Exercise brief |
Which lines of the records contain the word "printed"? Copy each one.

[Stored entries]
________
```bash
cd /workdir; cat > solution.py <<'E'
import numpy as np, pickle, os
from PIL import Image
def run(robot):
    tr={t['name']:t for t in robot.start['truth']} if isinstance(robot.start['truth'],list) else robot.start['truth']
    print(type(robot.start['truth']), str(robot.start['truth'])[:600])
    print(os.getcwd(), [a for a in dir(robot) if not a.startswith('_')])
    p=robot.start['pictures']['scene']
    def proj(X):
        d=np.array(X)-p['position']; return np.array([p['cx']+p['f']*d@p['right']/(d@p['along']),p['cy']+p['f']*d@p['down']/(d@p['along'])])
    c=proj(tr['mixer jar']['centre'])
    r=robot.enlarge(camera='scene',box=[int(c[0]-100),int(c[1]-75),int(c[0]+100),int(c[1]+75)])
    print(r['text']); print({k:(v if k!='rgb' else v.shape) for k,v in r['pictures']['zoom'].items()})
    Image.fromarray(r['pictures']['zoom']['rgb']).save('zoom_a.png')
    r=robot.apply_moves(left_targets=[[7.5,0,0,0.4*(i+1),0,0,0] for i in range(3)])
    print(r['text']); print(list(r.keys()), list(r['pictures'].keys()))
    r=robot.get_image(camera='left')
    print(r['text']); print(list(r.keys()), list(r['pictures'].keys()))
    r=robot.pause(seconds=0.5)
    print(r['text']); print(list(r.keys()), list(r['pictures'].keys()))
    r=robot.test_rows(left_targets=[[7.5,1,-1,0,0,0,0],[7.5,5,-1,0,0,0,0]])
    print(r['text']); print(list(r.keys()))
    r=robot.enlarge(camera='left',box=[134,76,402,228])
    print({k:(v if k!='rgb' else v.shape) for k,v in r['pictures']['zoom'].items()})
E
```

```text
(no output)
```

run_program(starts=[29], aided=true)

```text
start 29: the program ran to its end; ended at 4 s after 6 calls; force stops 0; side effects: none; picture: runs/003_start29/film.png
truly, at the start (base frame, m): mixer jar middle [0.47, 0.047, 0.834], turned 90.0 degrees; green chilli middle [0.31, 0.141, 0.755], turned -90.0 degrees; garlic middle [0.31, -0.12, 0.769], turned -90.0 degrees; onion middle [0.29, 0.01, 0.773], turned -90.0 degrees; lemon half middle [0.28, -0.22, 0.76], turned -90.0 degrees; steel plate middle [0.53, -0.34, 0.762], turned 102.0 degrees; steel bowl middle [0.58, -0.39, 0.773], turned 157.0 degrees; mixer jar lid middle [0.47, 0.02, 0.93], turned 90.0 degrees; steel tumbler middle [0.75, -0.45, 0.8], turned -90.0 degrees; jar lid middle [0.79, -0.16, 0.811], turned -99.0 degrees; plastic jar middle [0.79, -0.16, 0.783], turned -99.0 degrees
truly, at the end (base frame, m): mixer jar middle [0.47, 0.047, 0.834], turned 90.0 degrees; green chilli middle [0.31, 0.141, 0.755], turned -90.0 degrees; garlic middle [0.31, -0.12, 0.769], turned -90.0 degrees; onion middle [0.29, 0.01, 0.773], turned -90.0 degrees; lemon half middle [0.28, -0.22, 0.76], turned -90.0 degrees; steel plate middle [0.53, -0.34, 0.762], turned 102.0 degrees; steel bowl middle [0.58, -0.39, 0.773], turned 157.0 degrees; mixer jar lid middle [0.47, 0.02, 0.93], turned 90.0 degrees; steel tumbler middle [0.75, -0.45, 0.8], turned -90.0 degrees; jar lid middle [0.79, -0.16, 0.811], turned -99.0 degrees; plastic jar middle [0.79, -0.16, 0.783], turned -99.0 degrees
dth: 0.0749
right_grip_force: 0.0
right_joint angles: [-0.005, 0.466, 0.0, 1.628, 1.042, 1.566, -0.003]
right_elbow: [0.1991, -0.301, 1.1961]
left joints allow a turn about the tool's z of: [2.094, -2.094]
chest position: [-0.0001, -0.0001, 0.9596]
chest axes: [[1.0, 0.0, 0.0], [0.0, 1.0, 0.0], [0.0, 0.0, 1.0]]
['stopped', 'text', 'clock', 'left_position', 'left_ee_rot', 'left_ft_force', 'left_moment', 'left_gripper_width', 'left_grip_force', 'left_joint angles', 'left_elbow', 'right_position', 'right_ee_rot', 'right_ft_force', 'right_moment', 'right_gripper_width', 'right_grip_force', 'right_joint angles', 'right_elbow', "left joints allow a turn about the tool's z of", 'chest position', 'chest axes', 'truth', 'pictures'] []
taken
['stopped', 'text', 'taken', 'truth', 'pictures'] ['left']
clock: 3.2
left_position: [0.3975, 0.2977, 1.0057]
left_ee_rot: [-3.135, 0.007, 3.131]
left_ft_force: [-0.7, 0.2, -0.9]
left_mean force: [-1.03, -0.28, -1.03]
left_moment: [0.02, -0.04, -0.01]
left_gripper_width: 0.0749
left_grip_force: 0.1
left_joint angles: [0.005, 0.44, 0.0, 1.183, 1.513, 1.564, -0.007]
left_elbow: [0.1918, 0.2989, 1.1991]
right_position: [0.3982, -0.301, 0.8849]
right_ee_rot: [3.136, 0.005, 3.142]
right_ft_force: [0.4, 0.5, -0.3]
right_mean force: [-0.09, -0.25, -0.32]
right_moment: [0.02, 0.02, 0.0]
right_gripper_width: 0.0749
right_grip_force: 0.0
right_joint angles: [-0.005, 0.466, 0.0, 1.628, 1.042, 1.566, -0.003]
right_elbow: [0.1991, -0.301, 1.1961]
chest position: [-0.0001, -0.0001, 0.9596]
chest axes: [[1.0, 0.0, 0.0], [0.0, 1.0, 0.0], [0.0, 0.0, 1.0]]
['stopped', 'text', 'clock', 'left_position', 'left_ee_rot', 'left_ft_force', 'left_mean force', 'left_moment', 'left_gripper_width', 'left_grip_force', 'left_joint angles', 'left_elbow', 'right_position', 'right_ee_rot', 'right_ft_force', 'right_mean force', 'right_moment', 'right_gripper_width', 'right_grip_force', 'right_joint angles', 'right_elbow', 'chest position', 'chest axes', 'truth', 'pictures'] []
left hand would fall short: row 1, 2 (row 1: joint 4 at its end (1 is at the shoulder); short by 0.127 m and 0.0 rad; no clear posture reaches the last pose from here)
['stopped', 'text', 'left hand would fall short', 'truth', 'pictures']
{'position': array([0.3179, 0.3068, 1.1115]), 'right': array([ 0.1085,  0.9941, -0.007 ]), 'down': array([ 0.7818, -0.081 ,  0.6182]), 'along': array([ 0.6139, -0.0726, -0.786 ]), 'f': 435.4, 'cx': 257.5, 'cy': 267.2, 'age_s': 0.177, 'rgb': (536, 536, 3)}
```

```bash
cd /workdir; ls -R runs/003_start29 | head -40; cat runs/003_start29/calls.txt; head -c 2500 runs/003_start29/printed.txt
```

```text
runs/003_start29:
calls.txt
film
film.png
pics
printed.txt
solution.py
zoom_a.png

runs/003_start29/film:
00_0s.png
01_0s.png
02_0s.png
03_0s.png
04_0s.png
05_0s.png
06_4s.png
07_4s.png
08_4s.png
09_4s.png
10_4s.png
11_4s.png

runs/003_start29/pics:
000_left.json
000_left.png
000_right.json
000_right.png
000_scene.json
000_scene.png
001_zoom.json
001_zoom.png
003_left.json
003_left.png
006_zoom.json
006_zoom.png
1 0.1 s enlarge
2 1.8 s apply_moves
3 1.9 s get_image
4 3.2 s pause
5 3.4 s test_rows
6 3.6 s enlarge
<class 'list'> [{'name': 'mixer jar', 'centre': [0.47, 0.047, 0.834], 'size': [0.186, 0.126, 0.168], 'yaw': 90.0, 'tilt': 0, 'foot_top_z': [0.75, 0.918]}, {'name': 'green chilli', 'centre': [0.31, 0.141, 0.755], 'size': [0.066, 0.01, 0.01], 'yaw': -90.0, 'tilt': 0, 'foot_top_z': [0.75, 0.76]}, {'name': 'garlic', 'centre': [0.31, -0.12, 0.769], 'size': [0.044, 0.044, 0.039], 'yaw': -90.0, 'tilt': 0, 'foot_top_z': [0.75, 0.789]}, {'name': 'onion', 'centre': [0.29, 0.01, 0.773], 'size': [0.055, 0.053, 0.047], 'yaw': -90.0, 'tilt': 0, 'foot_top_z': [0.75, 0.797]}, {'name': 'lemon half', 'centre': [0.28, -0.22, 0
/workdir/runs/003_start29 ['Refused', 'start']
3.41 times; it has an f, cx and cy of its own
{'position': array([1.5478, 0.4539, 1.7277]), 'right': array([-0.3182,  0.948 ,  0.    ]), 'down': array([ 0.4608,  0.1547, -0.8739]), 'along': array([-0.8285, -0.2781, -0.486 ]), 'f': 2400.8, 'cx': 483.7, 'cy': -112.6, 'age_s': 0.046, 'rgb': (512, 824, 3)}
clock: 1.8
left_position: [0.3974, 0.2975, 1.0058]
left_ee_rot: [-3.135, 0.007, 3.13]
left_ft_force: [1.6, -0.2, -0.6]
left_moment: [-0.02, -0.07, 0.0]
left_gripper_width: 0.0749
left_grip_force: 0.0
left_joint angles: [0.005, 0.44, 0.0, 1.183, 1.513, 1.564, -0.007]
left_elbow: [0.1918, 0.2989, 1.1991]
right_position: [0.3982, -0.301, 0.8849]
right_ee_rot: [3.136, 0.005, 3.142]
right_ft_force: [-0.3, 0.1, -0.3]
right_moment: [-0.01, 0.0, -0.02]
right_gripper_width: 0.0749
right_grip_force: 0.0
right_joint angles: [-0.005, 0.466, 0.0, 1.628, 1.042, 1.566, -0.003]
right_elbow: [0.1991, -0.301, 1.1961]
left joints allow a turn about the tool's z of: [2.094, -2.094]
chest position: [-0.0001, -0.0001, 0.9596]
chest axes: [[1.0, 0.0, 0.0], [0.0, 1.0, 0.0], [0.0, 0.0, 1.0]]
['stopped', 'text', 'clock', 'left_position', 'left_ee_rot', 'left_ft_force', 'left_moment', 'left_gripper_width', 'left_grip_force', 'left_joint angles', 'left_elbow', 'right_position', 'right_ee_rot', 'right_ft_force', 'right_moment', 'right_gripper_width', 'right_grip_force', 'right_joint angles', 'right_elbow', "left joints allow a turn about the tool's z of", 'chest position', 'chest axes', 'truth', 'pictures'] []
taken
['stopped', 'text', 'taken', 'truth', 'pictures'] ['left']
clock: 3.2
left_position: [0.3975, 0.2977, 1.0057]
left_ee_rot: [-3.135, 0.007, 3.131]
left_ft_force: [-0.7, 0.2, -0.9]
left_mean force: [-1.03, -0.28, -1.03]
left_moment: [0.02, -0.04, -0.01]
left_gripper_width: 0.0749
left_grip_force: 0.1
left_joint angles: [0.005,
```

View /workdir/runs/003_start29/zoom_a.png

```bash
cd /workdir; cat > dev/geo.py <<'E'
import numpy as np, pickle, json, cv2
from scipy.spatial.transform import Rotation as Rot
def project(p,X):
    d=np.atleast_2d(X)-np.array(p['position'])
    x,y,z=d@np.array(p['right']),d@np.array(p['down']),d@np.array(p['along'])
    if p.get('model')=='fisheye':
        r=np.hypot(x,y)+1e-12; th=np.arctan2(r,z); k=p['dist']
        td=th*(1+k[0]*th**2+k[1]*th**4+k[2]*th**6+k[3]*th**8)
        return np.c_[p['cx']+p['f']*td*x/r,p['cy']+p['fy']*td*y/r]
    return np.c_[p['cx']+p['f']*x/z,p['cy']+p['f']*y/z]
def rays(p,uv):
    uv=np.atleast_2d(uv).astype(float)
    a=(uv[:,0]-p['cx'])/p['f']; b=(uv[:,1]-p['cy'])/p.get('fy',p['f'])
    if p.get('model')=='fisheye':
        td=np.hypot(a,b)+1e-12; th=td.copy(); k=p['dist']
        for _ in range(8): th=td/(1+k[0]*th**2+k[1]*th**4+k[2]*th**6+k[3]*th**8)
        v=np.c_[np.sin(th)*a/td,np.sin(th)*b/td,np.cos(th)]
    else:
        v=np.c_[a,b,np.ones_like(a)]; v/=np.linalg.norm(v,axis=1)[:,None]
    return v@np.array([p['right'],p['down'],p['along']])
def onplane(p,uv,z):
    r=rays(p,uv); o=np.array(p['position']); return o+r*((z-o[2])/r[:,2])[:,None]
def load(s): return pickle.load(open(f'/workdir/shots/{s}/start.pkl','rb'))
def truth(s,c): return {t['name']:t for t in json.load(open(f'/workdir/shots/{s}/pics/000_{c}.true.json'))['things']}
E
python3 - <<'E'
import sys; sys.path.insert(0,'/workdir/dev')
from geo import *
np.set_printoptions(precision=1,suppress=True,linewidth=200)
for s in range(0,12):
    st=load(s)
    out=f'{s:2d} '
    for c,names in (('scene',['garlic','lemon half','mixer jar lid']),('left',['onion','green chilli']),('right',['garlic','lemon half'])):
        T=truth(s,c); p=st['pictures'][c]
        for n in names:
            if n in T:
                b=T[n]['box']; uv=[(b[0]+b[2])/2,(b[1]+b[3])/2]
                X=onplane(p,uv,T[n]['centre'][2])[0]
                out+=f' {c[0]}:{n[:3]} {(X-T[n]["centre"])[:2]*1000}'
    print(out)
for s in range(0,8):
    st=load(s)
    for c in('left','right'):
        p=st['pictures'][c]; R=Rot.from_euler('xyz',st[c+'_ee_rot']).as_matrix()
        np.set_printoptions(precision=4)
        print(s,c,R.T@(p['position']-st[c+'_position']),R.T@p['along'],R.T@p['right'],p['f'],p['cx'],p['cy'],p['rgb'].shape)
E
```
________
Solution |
cd /workdir; ls -R runs/003_start29 | head -40; cat runs/003_start29/calls.txt; head -c 2500 runs/003_start29/printed.txt
printed.txt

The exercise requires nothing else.